“When all the Arabs and the Israelis agree on one thing, people should pay attention. We should stop this Iranian takeover,” said Israel’s Prime Minister Binyamin Netanyahu last month. So we’re paying attention now, and we even know where the next war will start: Lebanon.
That seems unfair, as Lebanon’s last civil war lasted fifteen years, killed around 200,000 people (out of a population of only 4 million), and only ended in 1990. Couldn’t they hold this one somewhere else? Unfortunately, no. All the other venues are taken.
Iraq is still fully booked. The fight against ISIS is almost over, but the struggle between the Arabs and the Kurds has only just got started again. It never really stops for long.
Bashar al-Assad’s forces, the Russians, and Shia volunteers from Iran and Lebanon are winning the war in Syria, but it will be at least another year before they suppress all rebel resistance.
Yemen’s airspace is too congested, with Saudi, Emirati, Kuwaiti, Jordanian and Egyptian planes bombing the living daylights out of the Houthi rebels who hold most of the country (and anybody else who happens to be nearby). No real room for another war there.
Both Saudi Arabia and Israel want to take Iran down a peg or two, and their efforts to get the United States to do it for them have not yet succeeded. Trump is not opposed in principle, but his current obsession is North Korea’s Kim Jong-un.

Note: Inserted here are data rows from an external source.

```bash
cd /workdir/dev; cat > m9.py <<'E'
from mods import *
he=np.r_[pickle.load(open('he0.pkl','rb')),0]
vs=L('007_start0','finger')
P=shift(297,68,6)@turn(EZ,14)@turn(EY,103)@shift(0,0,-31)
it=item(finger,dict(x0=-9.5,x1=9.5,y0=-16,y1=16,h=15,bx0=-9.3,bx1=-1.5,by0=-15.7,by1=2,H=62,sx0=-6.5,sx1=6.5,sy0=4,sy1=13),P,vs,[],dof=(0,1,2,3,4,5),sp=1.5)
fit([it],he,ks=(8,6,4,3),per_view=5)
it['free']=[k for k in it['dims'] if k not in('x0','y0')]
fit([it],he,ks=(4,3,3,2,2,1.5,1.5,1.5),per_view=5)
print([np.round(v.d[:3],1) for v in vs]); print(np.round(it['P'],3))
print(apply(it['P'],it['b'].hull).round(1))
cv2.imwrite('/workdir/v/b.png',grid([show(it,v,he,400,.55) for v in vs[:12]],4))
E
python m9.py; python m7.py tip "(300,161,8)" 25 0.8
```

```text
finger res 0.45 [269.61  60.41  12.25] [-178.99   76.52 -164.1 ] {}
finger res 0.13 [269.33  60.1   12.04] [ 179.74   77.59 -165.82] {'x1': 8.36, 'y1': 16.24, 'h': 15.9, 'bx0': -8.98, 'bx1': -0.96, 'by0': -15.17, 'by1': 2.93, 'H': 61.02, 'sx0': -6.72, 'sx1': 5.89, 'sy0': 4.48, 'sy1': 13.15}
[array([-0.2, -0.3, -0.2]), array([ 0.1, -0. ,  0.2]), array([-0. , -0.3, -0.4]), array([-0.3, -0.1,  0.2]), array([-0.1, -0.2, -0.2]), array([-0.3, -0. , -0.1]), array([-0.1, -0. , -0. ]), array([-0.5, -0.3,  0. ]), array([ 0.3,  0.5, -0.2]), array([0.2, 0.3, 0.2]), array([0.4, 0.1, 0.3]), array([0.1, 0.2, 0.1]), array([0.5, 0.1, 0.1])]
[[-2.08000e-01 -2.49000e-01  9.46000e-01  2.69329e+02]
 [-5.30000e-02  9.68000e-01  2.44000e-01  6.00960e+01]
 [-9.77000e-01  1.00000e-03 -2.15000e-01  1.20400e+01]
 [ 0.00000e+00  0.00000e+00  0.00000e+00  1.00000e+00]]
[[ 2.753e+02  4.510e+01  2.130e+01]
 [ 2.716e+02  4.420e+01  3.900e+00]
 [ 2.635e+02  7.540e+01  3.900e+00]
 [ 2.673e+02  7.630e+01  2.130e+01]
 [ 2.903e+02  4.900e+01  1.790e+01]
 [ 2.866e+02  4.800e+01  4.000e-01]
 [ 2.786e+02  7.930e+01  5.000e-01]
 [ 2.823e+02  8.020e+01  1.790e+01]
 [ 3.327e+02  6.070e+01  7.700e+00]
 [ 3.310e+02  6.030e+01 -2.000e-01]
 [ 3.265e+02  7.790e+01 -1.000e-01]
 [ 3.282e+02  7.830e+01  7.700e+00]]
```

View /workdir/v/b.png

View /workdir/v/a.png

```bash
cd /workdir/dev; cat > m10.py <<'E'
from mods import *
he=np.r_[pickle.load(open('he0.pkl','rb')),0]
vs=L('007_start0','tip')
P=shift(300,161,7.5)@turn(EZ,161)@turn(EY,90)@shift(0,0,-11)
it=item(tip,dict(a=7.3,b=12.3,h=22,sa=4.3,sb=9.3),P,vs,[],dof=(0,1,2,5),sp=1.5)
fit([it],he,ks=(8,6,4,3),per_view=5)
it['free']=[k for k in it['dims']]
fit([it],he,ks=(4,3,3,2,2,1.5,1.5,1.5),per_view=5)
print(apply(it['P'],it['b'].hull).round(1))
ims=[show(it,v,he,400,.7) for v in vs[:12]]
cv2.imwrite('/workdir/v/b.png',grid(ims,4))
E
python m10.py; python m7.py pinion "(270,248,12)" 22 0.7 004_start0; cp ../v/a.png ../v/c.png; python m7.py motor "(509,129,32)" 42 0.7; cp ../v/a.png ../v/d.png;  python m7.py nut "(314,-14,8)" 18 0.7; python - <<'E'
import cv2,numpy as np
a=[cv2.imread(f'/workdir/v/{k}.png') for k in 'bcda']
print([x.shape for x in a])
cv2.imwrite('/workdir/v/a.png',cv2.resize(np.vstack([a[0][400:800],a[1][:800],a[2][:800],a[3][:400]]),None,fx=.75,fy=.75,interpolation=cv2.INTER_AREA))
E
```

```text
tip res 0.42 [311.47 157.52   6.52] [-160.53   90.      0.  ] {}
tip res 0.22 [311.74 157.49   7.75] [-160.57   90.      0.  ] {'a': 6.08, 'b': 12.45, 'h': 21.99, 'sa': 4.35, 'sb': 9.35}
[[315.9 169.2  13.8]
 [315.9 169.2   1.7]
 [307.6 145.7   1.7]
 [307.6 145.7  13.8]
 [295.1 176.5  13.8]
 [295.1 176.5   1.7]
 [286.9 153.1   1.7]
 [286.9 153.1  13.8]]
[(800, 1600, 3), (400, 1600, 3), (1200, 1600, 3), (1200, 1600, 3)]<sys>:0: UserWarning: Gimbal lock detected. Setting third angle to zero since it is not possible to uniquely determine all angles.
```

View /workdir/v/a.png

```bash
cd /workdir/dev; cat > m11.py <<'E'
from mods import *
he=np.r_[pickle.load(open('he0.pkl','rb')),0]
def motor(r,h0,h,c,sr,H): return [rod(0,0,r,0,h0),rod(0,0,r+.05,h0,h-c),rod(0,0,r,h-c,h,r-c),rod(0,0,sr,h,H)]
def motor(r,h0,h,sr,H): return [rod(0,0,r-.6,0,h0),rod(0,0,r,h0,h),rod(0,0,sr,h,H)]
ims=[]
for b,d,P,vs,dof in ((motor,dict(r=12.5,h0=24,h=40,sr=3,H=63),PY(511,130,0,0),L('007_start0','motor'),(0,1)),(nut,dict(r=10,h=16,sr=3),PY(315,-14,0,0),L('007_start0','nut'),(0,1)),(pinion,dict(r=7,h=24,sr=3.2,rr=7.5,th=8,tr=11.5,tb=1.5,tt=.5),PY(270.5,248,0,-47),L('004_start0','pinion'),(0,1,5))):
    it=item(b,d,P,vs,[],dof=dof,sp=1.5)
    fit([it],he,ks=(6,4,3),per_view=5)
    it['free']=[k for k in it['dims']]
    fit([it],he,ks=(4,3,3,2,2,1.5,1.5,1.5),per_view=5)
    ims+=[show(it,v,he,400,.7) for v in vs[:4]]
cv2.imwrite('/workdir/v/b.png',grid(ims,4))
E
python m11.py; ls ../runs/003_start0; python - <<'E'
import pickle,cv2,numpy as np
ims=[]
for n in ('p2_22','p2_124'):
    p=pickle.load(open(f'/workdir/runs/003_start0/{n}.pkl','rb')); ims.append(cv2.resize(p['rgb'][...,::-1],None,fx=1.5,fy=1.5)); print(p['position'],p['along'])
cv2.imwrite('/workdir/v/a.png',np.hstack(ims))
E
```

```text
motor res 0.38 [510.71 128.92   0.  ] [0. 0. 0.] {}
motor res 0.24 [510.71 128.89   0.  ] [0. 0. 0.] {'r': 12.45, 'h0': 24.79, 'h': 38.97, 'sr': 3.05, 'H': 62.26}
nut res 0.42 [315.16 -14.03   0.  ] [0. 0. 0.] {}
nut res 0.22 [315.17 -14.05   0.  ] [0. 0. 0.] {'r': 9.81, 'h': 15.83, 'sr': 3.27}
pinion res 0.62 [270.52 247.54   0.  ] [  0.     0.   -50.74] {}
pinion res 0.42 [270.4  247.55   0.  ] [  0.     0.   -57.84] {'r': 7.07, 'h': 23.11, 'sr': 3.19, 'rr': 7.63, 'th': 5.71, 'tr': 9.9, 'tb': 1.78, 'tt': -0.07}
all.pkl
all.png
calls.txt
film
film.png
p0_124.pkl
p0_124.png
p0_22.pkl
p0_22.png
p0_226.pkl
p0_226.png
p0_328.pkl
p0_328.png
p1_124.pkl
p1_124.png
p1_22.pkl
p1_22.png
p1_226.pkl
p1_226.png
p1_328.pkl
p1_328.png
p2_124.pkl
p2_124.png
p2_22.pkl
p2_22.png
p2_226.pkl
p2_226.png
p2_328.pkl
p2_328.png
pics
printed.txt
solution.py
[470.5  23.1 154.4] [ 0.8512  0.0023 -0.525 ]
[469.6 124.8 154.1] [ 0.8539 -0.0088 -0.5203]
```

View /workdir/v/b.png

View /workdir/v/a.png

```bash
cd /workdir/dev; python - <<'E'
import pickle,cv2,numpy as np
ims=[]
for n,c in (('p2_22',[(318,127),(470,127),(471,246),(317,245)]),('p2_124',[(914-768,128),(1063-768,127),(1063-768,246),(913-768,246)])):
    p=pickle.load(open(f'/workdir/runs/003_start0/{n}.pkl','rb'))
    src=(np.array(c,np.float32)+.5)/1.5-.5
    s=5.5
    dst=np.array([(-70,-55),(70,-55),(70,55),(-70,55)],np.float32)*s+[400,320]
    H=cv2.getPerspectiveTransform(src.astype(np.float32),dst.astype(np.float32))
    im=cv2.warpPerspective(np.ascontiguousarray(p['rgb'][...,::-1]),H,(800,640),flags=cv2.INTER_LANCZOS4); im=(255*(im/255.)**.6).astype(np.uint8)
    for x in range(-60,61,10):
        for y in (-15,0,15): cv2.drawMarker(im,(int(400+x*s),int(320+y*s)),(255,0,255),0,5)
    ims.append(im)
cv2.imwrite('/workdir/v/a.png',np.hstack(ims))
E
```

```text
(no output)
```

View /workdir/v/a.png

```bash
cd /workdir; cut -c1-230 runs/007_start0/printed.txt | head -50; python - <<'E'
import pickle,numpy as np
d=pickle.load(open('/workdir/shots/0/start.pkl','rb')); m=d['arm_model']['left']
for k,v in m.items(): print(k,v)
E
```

So the war will have to be in Lebanon, at least at the start. The big Shia militia that controls southern Lebanon, Hezbollah, is closely allied to Shia Iran, and it’s a permanent nuisance along Israel’s northern border, so it’s a suitable place to start rolling back Iran’s influence in the region.
Lebanon is a particularly good choice from Saudi Arabia’s point of view because it’s the Israelis who would have to do the actual fighting there. (Saudi Arabia does not share a border with Lebanon.) But if Crown Prince Muhammad bin Salman is really serious about curbing Iran’s power, his own troops are eventually going to have to take on the job of cleansing Syria of Iranian influence.
You only have to say that sentence aloud to realise that this project is going to end in tears for the Saudis, the Israelis and (if they get sucked into it) the Americans. There is no way that the inexperienced Saudi army is going to drive battle-hardened Hezbollah and Iranian militia troops out of Syria.
Actually, there is no way that the Israeli army is going to drive Hezbollah out of southern Lebanon either. In Israel’s last war with the organisation in 2006, Hezbollah’s troops fought the Israeli army to a standstill in southern Lebanon. The Israeli air force smashed up Lebanon’s infrastructure, but Israel ended up accepting a ceasefire with Hezbollah and withdrawing its troops in a hurry.
Sunni Arab leaders and Israel’s prime minister have talked themselves into the paranoid delusion that Iran has a grand plan to establish its domination over the whole region and must be stopped by force of arms.
First Iran established close links with the Shia political parties and militias that now dominate Iraq. Then it crossed Iraqi territory to save the Shia ruler of Syria from a revolt by the Sunni majority in that country. Next was distant Yemen, where the Shia tribes of the north, the Houthi, overran most of the country with Iranian help. And now the Shia militia Hezbollah has gained a powerful position in the government of Lebanon.
If the Sunnis don’t stop the Iranians now, they’ll all be enslaved. Or something of that sort.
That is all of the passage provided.